Sein dritter Film „Heaven’s Gate“ machte 1980 nicht weniger Furore – leider auch auf den Wirtschaftsseiten. Der zunächst in einer Fassung von über fünf Stunden vorliegende Spätwestern mit Kris Kristofferson machte der Produktionsfirma United Artists den Garaus. Von den 44 Millionen Dollar, die er bis zum ersten Kinoeinsatz in einer 219-Minuten-Version kostete, ein Vierfaches des vorgesehenen Budgets, spielte er nur vier Millionen ein. Auch die 129-minütige Kurzfassung konnte nichts mehr retten. Heute existiert ein 216-minütiger Director’s Cut auf DVD.

Der Rest war Epilog – auch künstlerisch.

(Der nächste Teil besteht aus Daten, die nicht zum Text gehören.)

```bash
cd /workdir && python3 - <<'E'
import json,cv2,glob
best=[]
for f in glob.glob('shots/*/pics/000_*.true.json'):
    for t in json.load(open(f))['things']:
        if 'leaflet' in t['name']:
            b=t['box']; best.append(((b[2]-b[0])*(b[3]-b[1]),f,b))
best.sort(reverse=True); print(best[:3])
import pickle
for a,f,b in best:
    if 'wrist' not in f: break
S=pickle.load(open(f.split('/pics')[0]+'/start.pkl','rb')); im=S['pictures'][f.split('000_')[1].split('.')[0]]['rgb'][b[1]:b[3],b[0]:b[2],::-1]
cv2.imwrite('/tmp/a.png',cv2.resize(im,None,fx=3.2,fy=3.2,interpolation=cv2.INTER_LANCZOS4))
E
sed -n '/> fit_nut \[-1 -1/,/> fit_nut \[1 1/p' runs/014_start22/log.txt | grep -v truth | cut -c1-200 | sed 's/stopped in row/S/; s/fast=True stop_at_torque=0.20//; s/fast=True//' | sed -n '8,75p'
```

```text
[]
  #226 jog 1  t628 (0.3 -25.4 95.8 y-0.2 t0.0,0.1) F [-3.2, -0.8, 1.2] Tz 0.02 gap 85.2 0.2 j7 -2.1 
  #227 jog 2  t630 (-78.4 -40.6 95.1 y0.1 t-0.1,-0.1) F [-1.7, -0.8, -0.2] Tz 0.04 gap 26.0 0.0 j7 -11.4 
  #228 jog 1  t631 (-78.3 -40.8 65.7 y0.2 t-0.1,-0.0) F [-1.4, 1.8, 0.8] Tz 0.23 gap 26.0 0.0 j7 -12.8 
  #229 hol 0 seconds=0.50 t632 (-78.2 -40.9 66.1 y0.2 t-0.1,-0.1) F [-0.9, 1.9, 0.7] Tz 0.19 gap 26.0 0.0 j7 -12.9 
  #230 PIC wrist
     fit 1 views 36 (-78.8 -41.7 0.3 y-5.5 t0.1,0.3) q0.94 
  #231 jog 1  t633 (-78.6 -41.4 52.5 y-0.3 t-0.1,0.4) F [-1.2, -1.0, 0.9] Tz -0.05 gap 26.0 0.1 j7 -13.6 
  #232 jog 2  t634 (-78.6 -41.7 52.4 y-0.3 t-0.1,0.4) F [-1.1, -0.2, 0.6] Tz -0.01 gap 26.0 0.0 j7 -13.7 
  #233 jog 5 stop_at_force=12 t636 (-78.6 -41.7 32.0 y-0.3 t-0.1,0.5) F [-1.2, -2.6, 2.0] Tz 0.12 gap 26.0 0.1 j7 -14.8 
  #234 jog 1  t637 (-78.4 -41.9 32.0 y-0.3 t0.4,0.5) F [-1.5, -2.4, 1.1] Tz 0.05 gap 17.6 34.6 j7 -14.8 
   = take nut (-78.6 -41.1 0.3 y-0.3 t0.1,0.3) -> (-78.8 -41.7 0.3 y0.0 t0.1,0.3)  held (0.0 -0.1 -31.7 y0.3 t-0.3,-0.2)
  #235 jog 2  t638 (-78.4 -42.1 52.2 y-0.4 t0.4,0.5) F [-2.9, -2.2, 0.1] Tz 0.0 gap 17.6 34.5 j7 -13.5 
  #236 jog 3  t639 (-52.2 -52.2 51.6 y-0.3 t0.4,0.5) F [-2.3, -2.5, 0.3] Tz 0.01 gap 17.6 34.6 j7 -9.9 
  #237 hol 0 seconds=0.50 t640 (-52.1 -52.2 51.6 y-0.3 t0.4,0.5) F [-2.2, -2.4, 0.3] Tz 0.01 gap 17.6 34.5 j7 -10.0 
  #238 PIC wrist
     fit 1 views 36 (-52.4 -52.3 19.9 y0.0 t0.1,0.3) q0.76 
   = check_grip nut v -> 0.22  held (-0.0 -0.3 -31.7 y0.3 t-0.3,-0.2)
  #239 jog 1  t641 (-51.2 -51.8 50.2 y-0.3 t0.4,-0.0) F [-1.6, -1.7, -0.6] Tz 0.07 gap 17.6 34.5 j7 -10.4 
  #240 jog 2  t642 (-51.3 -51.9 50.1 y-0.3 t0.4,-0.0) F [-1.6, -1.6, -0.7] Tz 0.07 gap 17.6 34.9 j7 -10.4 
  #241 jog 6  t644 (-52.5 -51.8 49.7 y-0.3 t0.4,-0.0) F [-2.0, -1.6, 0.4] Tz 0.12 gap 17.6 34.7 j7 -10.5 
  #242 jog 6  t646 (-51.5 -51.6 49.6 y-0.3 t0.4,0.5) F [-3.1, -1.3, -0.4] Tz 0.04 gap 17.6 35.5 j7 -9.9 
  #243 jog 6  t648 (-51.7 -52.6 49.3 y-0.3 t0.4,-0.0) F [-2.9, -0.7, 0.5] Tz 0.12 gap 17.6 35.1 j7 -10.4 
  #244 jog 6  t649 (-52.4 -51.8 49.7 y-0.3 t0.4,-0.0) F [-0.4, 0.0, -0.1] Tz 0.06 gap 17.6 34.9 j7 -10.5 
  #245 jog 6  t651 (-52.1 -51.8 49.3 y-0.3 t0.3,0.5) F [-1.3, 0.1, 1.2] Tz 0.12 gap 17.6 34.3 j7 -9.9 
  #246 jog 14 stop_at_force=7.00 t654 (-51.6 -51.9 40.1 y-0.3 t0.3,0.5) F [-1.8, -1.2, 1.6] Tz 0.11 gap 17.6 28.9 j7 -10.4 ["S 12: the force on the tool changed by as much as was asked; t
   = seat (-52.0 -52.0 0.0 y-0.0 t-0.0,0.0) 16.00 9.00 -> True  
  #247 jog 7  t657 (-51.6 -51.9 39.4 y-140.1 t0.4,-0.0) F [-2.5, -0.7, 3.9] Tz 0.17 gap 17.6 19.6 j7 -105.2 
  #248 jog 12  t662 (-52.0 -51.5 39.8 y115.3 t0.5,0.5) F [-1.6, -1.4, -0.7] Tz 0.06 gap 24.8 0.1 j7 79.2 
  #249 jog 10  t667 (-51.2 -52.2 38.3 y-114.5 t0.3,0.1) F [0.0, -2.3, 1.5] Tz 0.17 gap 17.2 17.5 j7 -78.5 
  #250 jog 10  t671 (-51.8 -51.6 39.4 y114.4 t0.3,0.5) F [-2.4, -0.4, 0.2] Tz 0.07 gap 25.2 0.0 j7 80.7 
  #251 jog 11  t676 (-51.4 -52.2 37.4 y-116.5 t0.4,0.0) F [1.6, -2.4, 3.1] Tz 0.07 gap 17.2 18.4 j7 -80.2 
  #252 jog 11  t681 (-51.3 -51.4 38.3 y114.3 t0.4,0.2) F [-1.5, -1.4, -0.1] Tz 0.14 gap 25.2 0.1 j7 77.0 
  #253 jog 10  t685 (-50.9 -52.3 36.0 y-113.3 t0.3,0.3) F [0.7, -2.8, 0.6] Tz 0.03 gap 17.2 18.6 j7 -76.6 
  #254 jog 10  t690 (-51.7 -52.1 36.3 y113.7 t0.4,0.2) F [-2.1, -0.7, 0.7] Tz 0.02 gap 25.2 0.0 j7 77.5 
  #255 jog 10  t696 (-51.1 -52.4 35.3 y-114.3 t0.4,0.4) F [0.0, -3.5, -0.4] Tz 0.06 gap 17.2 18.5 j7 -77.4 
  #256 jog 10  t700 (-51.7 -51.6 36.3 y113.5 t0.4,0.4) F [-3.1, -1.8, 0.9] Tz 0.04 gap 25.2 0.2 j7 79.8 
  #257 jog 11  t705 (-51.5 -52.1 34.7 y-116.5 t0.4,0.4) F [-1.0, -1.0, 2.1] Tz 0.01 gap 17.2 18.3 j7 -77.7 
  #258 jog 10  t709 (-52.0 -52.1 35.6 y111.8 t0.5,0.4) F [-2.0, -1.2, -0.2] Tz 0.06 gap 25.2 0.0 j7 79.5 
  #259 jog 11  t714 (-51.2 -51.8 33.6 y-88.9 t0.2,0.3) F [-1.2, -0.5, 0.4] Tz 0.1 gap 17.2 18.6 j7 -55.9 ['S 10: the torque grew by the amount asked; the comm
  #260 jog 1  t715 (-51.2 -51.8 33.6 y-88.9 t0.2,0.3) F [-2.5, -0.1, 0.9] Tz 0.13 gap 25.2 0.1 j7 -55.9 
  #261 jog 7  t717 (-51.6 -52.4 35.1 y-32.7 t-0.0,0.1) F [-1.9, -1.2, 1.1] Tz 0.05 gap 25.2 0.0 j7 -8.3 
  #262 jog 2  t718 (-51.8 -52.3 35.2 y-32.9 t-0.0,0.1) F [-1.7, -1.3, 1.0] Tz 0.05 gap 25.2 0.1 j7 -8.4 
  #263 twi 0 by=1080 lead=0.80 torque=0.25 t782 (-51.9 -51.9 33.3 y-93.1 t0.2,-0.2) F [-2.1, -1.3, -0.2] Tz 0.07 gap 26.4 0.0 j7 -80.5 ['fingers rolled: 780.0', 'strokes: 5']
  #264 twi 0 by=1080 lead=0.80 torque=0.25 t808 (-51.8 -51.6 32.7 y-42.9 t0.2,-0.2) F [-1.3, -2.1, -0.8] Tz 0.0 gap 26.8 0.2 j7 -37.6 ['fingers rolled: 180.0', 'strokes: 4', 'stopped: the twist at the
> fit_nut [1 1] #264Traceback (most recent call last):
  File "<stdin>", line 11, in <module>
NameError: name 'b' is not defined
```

Es dauerte fünf Jahre, bis Dino de Laurentiis den paranoiden Kontrollfreak Cimino seinen nächsten Film drehen ließ. Der Chinatown-Thriller „Im Jahr des Drachen“ mit Mickey Rourke war in seiner kriegerischen Struktur, der wiederum protestierende Chinesen auf den Plan rief, nur ein Abklatsch des „Deer Hunter“. Auch mit der Mario-Puzo-Verfilmung „Der Sizilianer“ (1987), dem William-Wyler-Remake „24 Stunden in seiner Gewalt“ (1990), wiederum mit Mickey Rourke, und „The Sunchaser“ (1996) mit Woody Harrelson in der Rolle eines im Angesicht seines eigenen Krebstodes ausrastenden Onkologen war er als Erzähler mit einer einst anregend improvisiert wirkenden bis fahrigen Handschrift kaum noch zu erkennen.

Er verlegte sich aufs Schreiben, wobei sein Roman „Big Jane“ und seine Hollywood-Erinnerungen „Conversations en miroir“ offenbar nur in Frankreich erschienen sind, wo er noch keine verbrannte Erde hinterlassen hat. Er unterzog sich kosmetischen Operationen, die ihn zuletzt wie einen Bruder von Michael Jackson aussehen ließen, und tauchte zuletzt 2012 bei den Filmfestspielen von Venedig auf. Am Samstag wurde er 77-jährig in seinem Haus in Los Angeles tot aufgefunden.